Should you need a license from the government to exercise free speech? The real scandal at the Internal Revenue Service should be seen not as a left-versus-right issue but instead as infringement on the First Amendment. The people targeted were political entrepreneurs with unorthodox political voices. More to the point, IRS discrimination was consistent with 40 years of institutionalized hostility by the federal government to such views.
Elections in a free country are not truly free unless all voices are allowed to enter the marketplace of ideas. That was the principle behind the Supreme Court’s Citizens United decision in 2010, which lifted limits on campaign spending by political entrepreneurs organized as nonprofit corporations. It found that such discrimination — originating in a 1972 lawsuit against an independent group that had called for Richard Nixon’s impeachment — was not only wrong but unconstitutional.
The public sector, like the private sector, needs entrepreneurs to challenge incumbent monopolists and thereby advance innovation. If the discriminatory IRS attitude revealed in this scandal had prevailed in the tech sector since 1970, there would be no Apple iPhones or … apps, just bigger IBM mainframes and faster AT&T land lines. Likewise, if such rules had been in place in 1856, the dominant Whig and Democrat parties, which favored slavery, would have maintained their duopoly power and squelched entrepreneurial Republicans such as Abe Lincoln.

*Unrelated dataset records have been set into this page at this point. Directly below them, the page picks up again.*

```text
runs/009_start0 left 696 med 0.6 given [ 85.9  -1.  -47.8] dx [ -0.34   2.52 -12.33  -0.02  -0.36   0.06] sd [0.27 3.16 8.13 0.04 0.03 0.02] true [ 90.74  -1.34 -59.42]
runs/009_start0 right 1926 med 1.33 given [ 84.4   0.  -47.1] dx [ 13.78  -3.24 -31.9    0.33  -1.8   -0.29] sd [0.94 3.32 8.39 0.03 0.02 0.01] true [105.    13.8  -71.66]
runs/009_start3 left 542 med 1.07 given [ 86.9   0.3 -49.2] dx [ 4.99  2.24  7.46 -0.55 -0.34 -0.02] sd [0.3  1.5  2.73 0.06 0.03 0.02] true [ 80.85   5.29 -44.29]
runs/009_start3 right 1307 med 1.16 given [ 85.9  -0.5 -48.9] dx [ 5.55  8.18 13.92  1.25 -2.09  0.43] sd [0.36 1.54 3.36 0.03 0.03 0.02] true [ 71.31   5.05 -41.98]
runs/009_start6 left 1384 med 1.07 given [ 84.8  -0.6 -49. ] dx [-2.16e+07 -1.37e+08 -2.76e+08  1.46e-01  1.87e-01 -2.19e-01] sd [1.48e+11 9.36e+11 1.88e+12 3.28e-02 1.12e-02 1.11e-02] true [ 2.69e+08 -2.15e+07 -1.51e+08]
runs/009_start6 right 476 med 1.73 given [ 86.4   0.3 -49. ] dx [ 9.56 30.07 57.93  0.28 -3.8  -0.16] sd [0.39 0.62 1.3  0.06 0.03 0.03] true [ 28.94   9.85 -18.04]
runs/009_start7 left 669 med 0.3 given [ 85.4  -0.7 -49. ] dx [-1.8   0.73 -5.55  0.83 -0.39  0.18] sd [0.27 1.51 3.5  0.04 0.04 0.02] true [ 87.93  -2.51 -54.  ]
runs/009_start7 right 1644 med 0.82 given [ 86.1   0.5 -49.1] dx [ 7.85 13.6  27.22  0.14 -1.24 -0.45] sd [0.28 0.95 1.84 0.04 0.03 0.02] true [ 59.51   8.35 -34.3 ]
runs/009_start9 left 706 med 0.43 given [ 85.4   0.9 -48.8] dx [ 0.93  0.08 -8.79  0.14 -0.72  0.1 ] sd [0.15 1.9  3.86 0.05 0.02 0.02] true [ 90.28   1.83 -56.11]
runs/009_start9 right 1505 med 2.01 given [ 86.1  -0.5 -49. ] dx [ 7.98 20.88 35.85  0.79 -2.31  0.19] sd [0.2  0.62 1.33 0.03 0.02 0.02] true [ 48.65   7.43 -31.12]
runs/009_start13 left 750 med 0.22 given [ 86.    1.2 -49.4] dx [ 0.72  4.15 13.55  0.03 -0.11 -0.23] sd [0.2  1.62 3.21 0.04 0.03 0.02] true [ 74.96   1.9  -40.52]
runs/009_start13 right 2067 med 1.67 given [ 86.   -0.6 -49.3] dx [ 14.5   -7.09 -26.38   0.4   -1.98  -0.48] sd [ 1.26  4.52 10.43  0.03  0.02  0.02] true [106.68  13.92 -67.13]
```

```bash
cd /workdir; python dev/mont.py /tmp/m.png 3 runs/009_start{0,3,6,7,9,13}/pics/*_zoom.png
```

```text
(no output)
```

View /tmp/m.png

Now those who favor a two-party duopoly are blaming the Citizens United ruling for the IRS scandal. Let’s review the facts.
The harassed groups were not traditional “conservatives” but were explicitly targeted because they used the words “tea party” or “patriot” in their applications to the IRS. These were by definition not establishment Republicans, and that distinction is key to understanding American politics for the last 40 years. The two major political parties were granted exclusive control of campaign finances starting with the passage of the Federal Election Campaign Act in 1971, and entrepreneurs such as the anti-Nixon group were effectively barred from electioneering.
The Citizens United decision ended the duopoly control of campaign money by allowing new groups to make unlimited independent expenditures, a restoration of First Amendment rights. The fact is that “super PACs,” which made the majority of the $1 billion in independent expenditures during the 2012 election cycle, are not 501(c)(4) organizations — “social welfare” groups. Super PACs are legal organizations that are more equivalent to the two national political parties.
True, some social welfare groups did electioneer, but those were larger ones affiliated with the two mainstream parties. Why attack smaller, entrepreneurial groups?
The reason seems to be because 501(c)(4) donations are anonymous, unlike donations to super PACs, which are disclosed. When the allegedly “rogue” IRS agents asked for lists of 501(c)(4) donors, they may well have been trying to discover the identities of individuals to harass. We don’t know. But it’s this possibility that makes the audits of big donors so disturbing. Imagine if the anonymous authors of the Federalist Papers had been similarly harassed when ratification of the Constitution was being debated.
Those who think the lesson here is that America needs more campaign finance reform should check their history. When the National Committee for Impeachment was punished for running an anti-Nixon newspaper ad in 1972, monopoly politics won. For the next four decades, politics became increasingly partisan and polarized, which correlates eerily with increasing fiscal deficits.
Reducing political polarization is essential for a way forward on the policy gridlock that hampers economic growth. Harassment of political entrepreneurs discourages progress as much as it abuses power and trust. A free people should never require a government license for free speech.
Glenn Hubbard, dean of Columbia Business School, was chairman of the Council of Economic Advisers under President George W. Bush. Tim Kane is the chief economist of the Hudson Institute.